Image: Arto Marttinen

This is nuts. Here I am, in real-time, on this blog, reconciling my relationship to G-g-g…

I can barely say it. See, I haven’t been a ‘God’ guy for a long time. As much as I write and pontificate about spirituality and such, you can probably count on three or four fingers how many times I’ve used the word in the last couple years.

I know I’m not alone on this. Today, it’s seen as practical to box up the big-guy with the fairy tale books we had when we were kids.

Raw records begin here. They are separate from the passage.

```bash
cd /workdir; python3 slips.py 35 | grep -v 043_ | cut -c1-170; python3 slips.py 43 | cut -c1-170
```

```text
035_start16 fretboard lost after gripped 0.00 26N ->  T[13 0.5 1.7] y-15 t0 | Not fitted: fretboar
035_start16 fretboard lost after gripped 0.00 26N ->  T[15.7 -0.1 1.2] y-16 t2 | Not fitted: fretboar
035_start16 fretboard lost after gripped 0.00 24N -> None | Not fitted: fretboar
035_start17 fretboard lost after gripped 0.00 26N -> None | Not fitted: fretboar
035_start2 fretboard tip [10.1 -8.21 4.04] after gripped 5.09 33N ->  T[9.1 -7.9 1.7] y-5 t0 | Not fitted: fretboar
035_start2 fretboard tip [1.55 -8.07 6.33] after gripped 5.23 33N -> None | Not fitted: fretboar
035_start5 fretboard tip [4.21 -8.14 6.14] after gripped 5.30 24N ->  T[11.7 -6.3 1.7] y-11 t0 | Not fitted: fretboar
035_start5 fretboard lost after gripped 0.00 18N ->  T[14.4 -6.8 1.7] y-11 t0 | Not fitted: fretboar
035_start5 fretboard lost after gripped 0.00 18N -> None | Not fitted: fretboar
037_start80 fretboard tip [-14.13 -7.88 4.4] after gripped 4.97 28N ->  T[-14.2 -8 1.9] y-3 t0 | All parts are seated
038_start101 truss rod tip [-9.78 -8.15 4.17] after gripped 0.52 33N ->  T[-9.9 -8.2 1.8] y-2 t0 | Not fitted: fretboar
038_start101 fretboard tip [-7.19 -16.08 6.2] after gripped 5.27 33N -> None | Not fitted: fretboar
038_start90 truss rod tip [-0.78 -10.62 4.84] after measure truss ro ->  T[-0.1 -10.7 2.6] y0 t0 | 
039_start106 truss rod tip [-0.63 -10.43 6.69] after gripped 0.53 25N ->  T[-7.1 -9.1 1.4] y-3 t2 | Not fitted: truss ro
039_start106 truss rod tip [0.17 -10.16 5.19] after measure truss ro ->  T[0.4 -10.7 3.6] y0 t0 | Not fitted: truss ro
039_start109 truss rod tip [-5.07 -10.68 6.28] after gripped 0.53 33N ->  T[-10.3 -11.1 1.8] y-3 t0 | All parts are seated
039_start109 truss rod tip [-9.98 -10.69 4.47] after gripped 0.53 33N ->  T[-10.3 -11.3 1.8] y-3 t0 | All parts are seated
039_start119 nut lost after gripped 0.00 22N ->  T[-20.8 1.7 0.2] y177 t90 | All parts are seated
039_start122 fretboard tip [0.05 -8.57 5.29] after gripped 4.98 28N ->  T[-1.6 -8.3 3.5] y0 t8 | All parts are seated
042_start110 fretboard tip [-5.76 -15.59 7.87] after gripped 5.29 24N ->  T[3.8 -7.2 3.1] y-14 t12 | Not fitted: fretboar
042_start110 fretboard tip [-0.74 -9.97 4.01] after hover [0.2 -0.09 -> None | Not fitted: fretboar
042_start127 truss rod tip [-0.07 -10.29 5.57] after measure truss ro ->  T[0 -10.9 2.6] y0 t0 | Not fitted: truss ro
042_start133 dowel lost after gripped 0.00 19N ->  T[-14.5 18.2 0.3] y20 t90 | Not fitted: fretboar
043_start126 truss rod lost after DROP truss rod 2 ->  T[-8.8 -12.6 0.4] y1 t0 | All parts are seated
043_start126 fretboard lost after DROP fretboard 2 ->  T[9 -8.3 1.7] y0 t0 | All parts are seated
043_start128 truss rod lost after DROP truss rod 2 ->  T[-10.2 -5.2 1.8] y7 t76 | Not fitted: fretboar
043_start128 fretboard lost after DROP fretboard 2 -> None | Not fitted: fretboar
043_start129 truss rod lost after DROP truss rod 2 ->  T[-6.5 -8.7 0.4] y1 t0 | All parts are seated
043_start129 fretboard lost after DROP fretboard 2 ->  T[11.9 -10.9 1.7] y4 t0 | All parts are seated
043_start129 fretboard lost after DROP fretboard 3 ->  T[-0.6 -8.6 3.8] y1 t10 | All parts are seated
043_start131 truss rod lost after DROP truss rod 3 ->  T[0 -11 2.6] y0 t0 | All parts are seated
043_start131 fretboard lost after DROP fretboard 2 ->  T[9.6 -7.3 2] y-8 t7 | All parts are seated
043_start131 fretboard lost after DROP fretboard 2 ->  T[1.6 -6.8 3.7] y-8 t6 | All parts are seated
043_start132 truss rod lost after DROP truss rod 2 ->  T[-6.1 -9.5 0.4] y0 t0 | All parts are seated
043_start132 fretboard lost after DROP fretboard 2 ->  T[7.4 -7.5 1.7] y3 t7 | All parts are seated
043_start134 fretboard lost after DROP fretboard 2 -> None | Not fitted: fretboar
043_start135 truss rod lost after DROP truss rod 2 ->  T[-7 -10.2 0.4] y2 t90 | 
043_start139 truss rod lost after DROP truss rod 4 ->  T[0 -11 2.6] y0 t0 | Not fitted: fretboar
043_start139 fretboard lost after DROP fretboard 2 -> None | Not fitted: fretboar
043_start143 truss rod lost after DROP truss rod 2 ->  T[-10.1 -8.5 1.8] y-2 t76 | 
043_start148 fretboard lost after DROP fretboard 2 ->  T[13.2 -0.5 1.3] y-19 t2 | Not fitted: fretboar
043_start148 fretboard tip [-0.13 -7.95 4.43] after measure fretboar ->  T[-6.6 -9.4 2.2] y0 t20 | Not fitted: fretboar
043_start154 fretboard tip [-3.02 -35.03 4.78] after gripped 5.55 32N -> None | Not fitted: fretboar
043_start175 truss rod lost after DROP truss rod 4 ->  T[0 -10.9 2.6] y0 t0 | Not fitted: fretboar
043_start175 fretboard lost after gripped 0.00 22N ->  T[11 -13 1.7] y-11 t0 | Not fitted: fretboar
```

Yes, I grew up Catholic-ish. Before my mother passed, she took me to church a few times. I really enjoyed the physical vibe of the church, but as soon as the priest began speaking, I’d lose consciousness and drift off to sleep, only to be woken up by my slightly embarrassed mom (who laughed about it — I think she could relate to my boredom).

My dad was a fallen southern baptist. He renounced the church when he was a kid, but he maintained the ‘Christian’ label his entire life and pointed at The Bible for a few life lessons as I was growing up.

All in all, my religious experience as a kid wasn’t… bad. It just wasn’t really there much. I believed in God and would pray every night — one Hail Mary, one Lord’s Prayer (am I supposed to be capitalizing these?), and one Act of Contrition before asking him for stuff like my mom getting healthier, more money, etc.

When my mom passed, I didn’t blame it on God. I just saw it as a bureaucratic oversight — he had a lot of people to tend to and my mom probably couldn’t afford his fee. No hard feelings.

But as I became more ‘spiritual’, I started de-personifying the big man upstairs. I always kinda thought that whole idea of the old man in the clouds as bollocks. In my mind, I turned ‘him’ into an ‘it’ and he became an energy of a sort.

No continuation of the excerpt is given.